France-based multinational Cerba Healthcare has entered into a joint venture agreement with medical services provider Lancet Laboratories for an undisclosed amount in a move that will see it take control of the Kenyan unit headed by Dr Ahmed Kalebi.
The agreement with South Africa-based Lancet will give Cerba control over a network of more than 100 laboratories previously owned by the firm that operate in 11 African countries including Kenya, Tanzania, Uganda, Rwanda, Botswana, Ghana, Mozambique, Nigeria, Swaziland, Zambia and Zimbabwe.
The labs spread across Africa have over 1,400 employees serving more than 1.3 million patients a year.
Lancet SA will now hold a 49 percent stake in the joint venture while Cerba Healthcare will own 51 percent. The European laboratory testing company will manage the firm which generated Sh5 billion turnover in 2018.

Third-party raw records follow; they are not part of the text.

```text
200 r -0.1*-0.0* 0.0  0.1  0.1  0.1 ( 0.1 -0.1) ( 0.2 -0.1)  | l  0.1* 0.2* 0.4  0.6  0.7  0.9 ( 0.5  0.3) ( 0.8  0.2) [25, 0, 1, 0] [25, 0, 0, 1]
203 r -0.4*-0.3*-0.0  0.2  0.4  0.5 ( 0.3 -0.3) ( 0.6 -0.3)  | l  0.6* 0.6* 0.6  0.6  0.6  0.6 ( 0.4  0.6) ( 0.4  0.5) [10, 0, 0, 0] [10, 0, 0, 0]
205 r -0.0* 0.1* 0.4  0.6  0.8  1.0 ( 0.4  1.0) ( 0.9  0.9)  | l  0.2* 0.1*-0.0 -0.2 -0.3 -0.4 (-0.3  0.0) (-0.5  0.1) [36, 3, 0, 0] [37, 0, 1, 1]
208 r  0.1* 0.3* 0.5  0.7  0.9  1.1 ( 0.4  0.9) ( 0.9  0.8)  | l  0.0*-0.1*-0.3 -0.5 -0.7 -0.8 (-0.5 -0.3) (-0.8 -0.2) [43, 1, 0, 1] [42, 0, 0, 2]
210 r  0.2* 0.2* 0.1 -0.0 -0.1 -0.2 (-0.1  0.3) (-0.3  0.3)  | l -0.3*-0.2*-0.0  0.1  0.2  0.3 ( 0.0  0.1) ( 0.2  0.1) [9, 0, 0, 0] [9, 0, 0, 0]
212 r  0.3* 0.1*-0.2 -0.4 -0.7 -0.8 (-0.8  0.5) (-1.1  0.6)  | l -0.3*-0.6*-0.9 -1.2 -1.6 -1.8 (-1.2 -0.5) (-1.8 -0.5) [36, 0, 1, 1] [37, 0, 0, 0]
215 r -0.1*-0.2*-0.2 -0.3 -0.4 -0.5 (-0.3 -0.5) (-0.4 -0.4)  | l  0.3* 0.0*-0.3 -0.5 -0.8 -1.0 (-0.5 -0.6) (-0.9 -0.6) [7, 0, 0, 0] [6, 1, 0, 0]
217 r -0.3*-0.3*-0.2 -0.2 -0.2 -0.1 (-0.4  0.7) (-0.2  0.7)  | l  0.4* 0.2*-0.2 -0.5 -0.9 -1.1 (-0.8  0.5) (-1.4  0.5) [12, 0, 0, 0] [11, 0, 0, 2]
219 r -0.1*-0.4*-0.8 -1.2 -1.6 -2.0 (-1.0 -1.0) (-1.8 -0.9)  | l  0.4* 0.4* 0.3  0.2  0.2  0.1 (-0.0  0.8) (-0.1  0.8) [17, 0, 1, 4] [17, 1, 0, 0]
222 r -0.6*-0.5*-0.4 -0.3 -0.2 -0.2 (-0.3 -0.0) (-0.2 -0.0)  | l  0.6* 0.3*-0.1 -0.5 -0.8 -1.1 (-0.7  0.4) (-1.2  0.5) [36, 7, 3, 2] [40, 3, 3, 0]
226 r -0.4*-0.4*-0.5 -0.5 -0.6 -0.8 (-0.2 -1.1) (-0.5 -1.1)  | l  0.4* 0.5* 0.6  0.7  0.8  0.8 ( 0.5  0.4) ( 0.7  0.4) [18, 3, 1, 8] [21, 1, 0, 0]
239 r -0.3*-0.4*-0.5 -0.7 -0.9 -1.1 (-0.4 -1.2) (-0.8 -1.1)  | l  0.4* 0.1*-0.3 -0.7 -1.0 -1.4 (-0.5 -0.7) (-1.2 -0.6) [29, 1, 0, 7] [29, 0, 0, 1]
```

The joint venture, however, does not include operations in South Africa. Cerba, which already has two running programmes in Africa, will be the majority shareholder of Lancet Kenya while Dr Ahmed Kalebi, who is the CEO of Pathologists Lancet Kenya (PLK) and the Lancet Group of Laboratories in East Africa will retain his shares.
“Currently we as PLK will not be diluted through this transfer. I will still remain the largest single shareholder despite the fact that Cerba will be the majority shareholder,” said Dr Kalebi.
PLK operates 38 labs and service points in Kenya and has subsidiaries in Uganda, Tanzania and Rwanda.
The Competition Authority of Kenya (CAK) in December 2018 approved the deal to take over Lancet’s shareholding in PLK, saying it met the threshold for exclusion under the CAK Act.
The Authority can declare certain transactions excluded from provisions of Part IV of the Competition Act if they are unlikely to affect competition negatively and the combined turnover of the merging parties, for the preceding year, is below Sh1 billion.